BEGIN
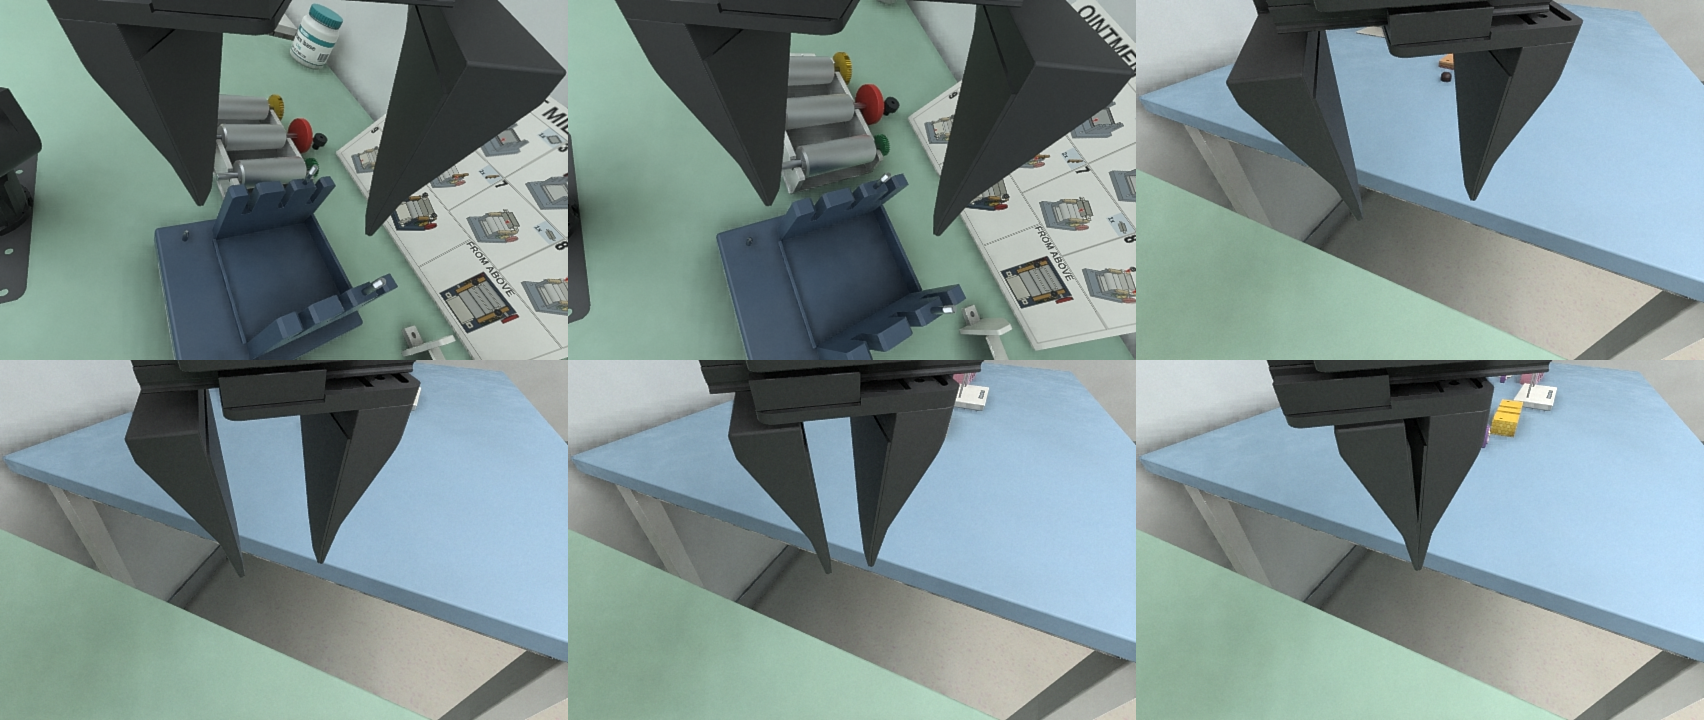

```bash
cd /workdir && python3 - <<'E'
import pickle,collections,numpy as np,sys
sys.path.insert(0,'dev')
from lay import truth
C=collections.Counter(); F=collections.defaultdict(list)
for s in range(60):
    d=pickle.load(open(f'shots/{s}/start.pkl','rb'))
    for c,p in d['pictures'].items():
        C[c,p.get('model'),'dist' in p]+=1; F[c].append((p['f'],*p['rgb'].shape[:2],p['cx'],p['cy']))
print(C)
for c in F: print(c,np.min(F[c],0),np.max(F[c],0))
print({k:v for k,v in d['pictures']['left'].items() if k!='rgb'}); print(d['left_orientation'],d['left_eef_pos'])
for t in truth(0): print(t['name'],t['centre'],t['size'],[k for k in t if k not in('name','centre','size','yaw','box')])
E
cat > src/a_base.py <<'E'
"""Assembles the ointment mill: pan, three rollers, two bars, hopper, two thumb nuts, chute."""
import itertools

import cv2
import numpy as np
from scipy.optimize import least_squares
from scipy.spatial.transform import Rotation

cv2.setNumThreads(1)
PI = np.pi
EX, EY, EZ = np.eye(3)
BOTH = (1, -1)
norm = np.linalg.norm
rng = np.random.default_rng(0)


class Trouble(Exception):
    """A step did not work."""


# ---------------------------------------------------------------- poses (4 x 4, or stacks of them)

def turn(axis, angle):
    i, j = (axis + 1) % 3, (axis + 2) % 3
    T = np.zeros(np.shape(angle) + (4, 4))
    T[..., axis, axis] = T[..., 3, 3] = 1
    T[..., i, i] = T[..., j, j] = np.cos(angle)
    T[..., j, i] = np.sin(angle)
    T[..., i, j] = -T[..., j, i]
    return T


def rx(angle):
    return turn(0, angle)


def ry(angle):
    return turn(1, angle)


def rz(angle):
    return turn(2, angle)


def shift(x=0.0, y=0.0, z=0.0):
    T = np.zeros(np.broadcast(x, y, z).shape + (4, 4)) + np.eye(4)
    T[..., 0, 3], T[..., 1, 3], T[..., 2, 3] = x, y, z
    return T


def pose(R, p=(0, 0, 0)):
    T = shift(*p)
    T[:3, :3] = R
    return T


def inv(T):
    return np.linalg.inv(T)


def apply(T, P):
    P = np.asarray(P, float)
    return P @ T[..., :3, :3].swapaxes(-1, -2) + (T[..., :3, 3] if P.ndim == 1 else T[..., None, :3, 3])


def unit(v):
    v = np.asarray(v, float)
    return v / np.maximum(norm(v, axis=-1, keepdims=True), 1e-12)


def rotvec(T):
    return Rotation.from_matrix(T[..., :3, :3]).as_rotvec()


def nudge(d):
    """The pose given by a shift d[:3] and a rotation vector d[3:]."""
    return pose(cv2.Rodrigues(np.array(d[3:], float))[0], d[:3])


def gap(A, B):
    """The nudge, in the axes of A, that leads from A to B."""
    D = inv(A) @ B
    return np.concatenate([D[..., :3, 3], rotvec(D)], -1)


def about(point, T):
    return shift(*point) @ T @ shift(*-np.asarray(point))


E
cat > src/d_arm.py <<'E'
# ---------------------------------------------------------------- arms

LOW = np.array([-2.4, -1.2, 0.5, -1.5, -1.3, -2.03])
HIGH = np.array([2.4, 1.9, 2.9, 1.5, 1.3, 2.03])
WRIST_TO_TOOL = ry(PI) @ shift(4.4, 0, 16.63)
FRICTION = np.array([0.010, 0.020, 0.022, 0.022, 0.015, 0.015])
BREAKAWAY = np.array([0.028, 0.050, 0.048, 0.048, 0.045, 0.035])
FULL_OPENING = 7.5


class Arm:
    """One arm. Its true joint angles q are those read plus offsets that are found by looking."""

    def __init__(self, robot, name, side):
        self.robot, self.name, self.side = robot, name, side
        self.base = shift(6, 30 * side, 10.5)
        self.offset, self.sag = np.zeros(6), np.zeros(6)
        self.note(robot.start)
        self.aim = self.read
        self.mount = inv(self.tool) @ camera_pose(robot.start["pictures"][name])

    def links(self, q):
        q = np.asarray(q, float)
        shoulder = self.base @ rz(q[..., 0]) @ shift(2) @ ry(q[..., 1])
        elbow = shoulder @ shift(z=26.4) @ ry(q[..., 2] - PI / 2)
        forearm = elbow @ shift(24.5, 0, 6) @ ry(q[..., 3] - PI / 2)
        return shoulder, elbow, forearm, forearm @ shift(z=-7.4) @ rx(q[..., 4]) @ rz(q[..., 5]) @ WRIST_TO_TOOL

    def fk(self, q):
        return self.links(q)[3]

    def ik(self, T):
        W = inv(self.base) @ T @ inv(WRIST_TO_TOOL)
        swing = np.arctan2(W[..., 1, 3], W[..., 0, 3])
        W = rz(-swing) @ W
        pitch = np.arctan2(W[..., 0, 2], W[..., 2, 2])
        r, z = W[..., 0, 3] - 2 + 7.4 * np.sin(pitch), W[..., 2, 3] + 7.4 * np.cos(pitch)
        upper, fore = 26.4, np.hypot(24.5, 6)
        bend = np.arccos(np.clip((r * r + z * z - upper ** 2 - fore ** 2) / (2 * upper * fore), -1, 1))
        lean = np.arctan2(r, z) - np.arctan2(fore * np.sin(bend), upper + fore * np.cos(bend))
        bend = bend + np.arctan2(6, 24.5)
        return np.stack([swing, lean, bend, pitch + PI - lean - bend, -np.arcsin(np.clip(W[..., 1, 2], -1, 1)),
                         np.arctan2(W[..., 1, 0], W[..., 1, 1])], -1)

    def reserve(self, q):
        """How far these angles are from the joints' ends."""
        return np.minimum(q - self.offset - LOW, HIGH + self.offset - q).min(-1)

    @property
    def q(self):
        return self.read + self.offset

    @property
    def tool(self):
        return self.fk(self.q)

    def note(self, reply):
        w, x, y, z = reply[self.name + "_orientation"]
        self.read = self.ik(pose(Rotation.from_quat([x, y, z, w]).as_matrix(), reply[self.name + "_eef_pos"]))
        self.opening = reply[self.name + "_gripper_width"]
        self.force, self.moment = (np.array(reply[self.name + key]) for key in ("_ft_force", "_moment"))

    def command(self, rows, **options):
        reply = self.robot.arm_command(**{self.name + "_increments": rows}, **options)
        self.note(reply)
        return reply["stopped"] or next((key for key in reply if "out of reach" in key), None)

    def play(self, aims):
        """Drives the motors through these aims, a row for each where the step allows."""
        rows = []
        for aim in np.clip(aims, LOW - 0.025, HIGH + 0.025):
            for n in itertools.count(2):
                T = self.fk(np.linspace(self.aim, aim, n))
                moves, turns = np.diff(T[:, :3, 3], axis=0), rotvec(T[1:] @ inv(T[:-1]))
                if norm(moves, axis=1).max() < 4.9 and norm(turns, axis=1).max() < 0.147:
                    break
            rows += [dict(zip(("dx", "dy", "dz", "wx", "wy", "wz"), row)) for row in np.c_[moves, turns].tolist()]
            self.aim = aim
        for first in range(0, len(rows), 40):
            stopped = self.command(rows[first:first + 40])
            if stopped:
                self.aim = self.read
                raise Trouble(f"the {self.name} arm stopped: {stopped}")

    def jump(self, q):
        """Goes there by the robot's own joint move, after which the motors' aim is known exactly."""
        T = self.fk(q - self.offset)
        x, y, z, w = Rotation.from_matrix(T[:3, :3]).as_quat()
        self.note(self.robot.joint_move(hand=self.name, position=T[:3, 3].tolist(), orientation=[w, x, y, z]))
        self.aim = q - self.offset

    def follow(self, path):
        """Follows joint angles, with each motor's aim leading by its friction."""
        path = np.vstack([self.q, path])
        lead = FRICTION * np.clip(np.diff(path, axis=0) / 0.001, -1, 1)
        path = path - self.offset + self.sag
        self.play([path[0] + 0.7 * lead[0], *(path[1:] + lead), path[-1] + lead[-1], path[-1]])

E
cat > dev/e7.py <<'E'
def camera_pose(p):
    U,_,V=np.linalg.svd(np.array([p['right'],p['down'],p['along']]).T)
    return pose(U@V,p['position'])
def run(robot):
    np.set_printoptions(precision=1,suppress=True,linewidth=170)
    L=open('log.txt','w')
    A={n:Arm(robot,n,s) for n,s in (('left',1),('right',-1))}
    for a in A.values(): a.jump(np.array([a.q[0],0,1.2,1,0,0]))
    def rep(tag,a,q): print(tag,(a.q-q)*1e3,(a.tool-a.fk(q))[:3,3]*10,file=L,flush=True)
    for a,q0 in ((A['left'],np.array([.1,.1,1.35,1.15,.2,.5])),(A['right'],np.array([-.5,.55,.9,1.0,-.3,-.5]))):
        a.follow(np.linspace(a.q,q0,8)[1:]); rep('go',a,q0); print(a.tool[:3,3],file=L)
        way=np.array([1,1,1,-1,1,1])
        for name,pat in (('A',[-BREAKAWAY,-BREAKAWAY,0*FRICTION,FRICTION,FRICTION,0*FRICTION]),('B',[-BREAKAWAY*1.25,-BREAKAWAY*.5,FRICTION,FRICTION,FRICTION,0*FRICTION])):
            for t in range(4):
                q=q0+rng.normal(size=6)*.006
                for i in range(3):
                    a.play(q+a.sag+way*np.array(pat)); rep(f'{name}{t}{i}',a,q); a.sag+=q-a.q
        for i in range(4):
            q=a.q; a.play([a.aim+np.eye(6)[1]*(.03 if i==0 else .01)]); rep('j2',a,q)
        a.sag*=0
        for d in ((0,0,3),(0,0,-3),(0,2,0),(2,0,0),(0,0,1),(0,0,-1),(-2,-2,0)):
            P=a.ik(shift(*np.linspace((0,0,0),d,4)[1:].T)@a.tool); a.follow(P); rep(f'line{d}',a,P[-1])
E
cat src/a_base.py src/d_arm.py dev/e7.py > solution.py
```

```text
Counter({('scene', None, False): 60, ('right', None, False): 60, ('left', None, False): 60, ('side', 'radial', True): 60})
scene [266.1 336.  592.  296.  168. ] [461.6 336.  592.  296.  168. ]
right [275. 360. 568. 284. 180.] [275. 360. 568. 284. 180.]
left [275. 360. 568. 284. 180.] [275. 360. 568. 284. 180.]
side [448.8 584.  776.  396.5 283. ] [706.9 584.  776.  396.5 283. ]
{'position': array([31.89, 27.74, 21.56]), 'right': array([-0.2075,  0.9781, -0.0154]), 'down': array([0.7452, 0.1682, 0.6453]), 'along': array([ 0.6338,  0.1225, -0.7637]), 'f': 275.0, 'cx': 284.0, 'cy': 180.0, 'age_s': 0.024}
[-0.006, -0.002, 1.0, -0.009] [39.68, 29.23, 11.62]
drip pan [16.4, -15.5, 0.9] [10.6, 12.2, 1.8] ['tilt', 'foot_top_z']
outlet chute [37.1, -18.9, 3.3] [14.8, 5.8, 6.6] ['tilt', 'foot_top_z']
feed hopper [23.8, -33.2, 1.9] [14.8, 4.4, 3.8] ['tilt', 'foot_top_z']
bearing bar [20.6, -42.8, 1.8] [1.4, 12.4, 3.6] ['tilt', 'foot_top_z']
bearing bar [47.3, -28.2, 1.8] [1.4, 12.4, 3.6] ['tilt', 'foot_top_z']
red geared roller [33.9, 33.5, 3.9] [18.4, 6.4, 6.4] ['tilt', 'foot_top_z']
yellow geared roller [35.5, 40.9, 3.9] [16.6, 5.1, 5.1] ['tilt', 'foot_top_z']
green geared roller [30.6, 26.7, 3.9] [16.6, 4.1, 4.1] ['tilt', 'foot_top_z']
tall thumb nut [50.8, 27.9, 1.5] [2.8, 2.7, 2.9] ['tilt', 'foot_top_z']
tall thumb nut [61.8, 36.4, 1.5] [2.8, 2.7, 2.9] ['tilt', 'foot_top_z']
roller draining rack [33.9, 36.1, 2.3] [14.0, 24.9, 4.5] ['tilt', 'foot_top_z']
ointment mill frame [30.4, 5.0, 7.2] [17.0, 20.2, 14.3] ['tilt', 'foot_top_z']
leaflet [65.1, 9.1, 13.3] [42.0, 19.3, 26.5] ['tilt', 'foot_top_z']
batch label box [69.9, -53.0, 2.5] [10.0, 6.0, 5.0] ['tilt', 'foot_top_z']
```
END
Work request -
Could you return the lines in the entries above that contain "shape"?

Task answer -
        C[c,p.get('model'),'dist' in p]+=1; F[c].append((p['f'],*p['rgb'].shape[:2],p['cx'],p['cy']))
    T = np.zeros(np.shape(angle) + (4, 4))
    T = np.zeros(np.broadcast(x, y, z).shape + (4, 4)) + np.eye(4)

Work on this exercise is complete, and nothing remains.